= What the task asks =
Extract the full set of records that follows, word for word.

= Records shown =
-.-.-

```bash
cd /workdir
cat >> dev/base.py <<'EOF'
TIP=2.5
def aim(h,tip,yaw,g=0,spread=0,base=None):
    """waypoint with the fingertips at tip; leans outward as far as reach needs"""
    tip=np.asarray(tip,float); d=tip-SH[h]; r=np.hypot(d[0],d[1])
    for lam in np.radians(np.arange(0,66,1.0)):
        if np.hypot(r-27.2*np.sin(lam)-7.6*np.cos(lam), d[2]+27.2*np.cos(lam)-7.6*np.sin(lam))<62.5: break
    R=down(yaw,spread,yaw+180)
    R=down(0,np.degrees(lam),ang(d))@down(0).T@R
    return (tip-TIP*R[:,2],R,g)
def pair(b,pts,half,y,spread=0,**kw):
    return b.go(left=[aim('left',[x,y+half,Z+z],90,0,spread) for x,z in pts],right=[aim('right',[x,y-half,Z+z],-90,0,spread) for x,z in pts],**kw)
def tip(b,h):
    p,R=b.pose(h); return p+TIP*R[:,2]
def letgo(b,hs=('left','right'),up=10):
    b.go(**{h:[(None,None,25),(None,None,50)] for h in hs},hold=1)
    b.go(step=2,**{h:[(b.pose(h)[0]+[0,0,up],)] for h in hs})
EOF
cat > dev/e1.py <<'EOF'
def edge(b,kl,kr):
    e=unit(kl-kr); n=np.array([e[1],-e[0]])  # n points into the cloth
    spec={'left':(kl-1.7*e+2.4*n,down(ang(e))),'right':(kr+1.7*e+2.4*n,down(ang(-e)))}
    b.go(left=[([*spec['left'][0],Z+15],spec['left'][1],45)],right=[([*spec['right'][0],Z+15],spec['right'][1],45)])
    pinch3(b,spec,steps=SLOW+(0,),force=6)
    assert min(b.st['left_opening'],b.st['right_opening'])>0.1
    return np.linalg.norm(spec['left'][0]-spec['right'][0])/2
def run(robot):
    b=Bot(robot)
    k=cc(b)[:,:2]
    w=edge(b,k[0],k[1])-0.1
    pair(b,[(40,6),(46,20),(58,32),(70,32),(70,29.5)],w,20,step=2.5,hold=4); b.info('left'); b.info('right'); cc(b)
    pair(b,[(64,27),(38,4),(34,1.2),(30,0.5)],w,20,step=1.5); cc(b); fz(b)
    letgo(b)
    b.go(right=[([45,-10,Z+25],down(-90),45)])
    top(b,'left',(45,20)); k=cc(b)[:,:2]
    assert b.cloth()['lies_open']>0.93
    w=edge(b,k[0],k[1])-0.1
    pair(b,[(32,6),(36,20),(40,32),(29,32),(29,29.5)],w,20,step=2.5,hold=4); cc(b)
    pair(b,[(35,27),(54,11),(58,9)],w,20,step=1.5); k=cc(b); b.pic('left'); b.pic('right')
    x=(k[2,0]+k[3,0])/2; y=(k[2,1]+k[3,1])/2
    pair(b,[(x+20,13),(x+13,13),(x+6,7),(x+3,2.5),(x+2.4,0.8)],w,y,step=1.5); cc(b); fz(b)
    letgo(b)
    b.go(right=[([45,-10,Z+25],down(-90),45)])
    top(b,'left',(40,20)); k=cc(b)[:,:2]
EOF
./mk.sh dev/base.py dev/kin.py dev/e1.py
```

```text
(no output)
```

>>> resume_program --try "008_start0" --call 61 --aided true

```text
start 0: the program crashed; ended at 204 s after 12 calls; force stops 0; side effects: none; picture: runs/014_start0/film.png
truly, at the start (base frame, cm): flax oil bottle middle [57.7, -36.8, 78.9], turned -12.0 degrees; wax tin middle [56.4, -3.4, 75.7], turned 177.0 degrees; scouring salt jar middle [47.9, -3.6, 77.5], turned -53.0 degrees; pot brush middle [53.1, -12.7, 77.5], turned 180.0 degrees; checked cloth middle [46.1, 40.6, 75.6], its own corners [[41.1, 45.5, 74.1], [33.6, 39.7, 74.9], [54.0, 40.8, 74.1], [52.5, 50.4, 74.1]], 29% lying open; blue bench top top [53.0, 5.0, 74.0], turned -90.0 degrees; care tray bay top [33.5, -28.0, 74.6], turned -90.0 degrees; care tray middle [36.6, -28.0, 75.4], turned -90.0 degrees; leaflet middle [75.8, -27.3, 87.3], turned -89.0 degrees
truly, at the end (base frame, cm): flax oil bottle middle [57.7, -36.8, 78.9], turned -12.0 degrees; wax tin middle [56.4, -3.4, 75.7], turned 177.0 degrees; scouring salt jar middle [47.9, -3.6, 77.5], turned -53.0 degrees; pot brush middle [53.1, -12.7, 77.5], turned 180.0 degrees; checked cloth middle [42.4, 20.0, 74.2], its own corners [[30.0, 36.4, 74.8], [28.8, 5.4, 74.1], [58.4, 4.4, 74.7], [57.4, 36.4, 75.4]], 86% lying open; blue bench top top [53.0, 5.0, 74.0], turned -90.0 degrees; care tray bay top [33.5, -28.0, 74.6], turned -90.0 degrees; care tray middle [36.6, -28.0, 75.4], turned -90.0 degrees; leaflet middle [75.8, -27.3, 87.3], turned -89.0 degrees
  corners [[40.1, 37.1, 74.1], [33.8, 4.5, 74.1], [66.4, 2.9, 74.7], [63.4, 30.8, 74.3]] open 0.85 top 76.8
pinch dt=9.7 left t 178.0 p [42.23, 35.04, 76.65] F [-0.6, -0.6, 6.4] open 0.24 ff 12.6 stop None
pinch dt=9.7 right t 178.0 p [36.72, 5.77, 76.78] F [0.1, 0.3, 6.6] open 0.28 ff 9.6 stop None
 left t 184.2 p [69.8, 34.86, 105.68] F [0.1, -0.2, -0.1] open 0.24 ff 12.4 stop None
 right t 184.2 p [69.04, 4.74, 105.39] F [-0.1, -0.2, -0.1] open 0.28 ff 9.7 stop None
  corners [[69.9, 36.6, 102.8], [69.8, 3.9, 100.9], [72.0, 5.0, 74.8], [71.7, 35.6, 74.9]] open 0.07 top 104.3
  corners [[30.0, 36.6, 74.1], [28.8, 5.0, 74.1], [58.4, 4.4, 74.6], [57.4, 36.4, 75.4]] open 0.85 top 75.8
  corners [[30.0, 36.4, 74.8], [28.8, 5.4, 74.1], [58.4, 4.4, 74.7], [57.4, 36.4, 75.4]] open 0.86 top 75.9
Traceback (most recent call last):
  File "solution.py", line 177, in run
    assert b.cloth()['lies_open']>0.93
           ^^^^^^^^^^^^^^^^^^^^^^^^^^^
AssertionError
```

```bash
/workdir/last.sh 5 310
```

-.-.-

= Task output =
```bash
cd /workdir
cat >> dev/base.py <<'EOF'
TIP=2.5
def aim(h,tip,yaw,g=0,spread=0,base=None):
    """waypoint with the fingertips at tip; leans outward as far as reach needs"""
    tip=np.asarray(tip,float); d=tip-SH[h]; r=np.hypot(d[0],d[1])
    for lam in np.radians(np.arange(0,66,1.0)):
        if np.hypot(r-27.2*np.sin(lam)-7.6*np.cos(lam), d[2]+27.2*np.cos(lam)-7.6*np.sin(lam))<62.5: break
    R=down(yaw,spread,yaw+180)
    R=down(0,np.degrees(lam),ang(d))@down(0).T@R
    return (tip-TIP*R[:,2],R,g)
def pair(b,pts,half,y,spread=0,**kw):
    return b.go(left=[aim('left',[x,y+half,Z+z],90,0,spread) for x,z in pts],right=[aim('right',[x,y-half,Z+z],-90,0,spread) for x,z in pts],**kw)
def tip(b,h):
    p,R=b.pose(h); return p+TIP*R[:,2]
def letgo(b,hs=('left','right'),up=10):
    b.go(**{h:[(None,None,25),(None,None,50)] for h in hs},hold=1)
    b.go(step=2,**{h:[(b.pose(h)[0]+[0,0,up],)] for h in hs})
EOF
cat > dev/e1.py <<'EOF'
def edge(b,kl,kr):
    e=unit(kl-kr); n=np.array([e[1],-e[0]])  # n points into the cloth
    spec={'left':(kl-1.7*e+2.4*n,down(ang(e))),'right':(kr+1.7*e+2.4*n,down(ang(-e)))}
    b.go(left=[([*spec['left'][0],Z+15],spec['left'][1],45)],right=[([*spec['right'][0],Z+15],spec['right'][1],45)])
    pinch3(b,spec,steps=SLOW+(0,),force=6)
    assert min(b.st['left_opening'],b.st['right_opening'])>0.1
    return np.linalg.norm(spec['left'][0]-spec['right'][0])/2
def run(robot):
    b=Bot(robot)
    k=cc(b)[:,:2]
    w=edge(b,k[0],k[1])-0.1
    pair(b,[(40,6),(46,20),(58,32),(70,32),(70,29.5)],w,20,step=2.5,hold=4); b.info('left'); b.info('right'); cc(b)
    pair(b,[(64,27),(38,4),(34,1.2),(30,0.5)],w,20,step=1.5); cc(b); fz(b)
    letgo(b)
    b.go(right=[([45,-10,Z+25],down(-90),45)])
    top(b,'left',(45,20)); k=cc(b)[:,:2]
    assert b.cloth()['lies_open']>0.93
    w=edge(b,k[0],k[1])-0.1
    pair(b,[(32,6),(36,20),(40,32),(29,32),(29,29.5)],w,20,step=2.5,hold=4); cc(b)
    pair(b,[(35,27),(54,11),(58,9)],w,20,step=1.5); k=cc(b); b.pic('left'); b.pic('right')
    x=(k[2,0]+k[3,0])/2; y=(k[2,1]+k[3,1])/2
    pair(b,[(x+20,13),(x+13,13),(x+6,7),(x+3,2.5),(x+2.4,0.8)],w,y,step=1.5); cc(b); fz(b)
    letgo(b)
    b.go(right=[([45,-10,Z+25],down(-90),45)])
    top(b,'left',(40,20)); k=cc(b)[:,:2]
EOF
./mk.sh dev/base.py dev/kin.py dev/e1.py
```

```text
(no output)
```

>>> resume_program --try "008_start0" --call 61 --aided true

```text
start 0: the program crashed; ended at 204 s after 12 calls; force stops 0; side effects: none; picture: runs/014_start0/film.png
truly, at the start (base frame, cm): flax oil bottle middle [57.7, -36.8, 78.9], turned -12.0 degrees; wax tin middle [56.4, -3.4, 75.7], turned 177.0 degrees; scouring salt jar middle [47.9, -3.6, 77.5], turned -53.0 degrees; pot brush middle [53.1, -12.7, 77.5], turned 180.0 degrees; checked cloth middle [46.1, 40.6, 75.6], its own corners [[41.1, 45.5, 74.1], [33.6, 39.7, 74.9], [54.0, 40.8, 74.1], [52.5, 50.4, 74.1]], 29% lying open; blue bench top top [53.0, 5.0, 74.0], turned -90.0 degrees; care tray bay top [33.5, -28.0, 74.6], turned -90.0 degrees; care tray middle [36.6, -28.0, 75.4], turned -90.0 degrees; leaflet middle [75.8, -27.3, 87.3], turned -89.0 degrees
truly, at the end (base frame, cm): flax oil bottle middle [57.7, -36.8, 78.9], turned -12.0 degrees; wax tin middle [56.4, -3.4, 75.7], turned 177.0 degrees; scouring salt jar middle [47.9, -3.6, 77.5], turned -53.0 degrees; pot brush middle [53.1, -12.7, 77.5], turned 180.0 degrees; checked cloth middle [42.4, 20.0, 74.2], its own corners [[30.0, 36.4, 74.8], [28.8, 5.4, 74.1], [58.4, 4.4, 74.7], [57.4, 36.4, 75.4]], 86% lying open; blue bench top top [53.0, 5.0, 74.0], turned -90.0 degrees; care tray bay top [33.5, -28.0, 74.6], turned -90.0 degrees; care tray middle [36.6, -28.0, 75.4], turned -90.0 degrees; leaflet middle [75.8, -27.3, 87.3], turned -89.0 degrees
  corners [[40.1, 37.1, 74.1], [33.8, 4.5, 74.1], [66.4, 2.9, 74.7], [63.4, 30.8, 74.3]] open 0.85 top 76.8
pinch dt=9.7 left t 178.0 p [42.23, 35.04, 76.65] F [-0.6, -0.6, 6.4] open 0.24 ff 12.6 stop None
pinch dt=9.7 right t 178.0 p [36.72, 5.77, 76.78] F [0.1, 0.3, 6.6] open 0.28 ff 9.6 stop None
 left t 184.2 p [69.8, 34.86, 105.68] F [0.1, -0.2, -0.1] open 0.24 ff 12.4 stop None
 right t 184.2 p [69.04, 4.74, 105.39] F [-0.1, -0.2, -0.1] open 0.28 ff 9.7 stop None
  corners [[69.9, 36.6, 102.8], [69.8, 3.9, 100.9], [72.0, 5.0, 74.8], [71.7, 35.6, 74.9]] open 0.07 top 104.3
  corners [[30.0, 36.6, 74.1], [28.8, 5.0, 74.1], [58.4, 4.4, 74.6], [57.4, 36.4, 75.4]] open 0.85 top 75.8
  corners [[30.0, 36.4, 74.8], [28.8, 5.4, 74.1], [58.4, 4.4, 74.7], [57.4, 36.4, 75.4]] open 0.86 top 75.9
Traceback (most recent call last):
  File "solution.py", line 177, in run
    assert b.cloth()['lies_open']>0.93
           ^^^^^^^^^^^^^^^^^^^^^^^^^^^
AssertionError
```

```bash
/workdir/last.sh 5 310
```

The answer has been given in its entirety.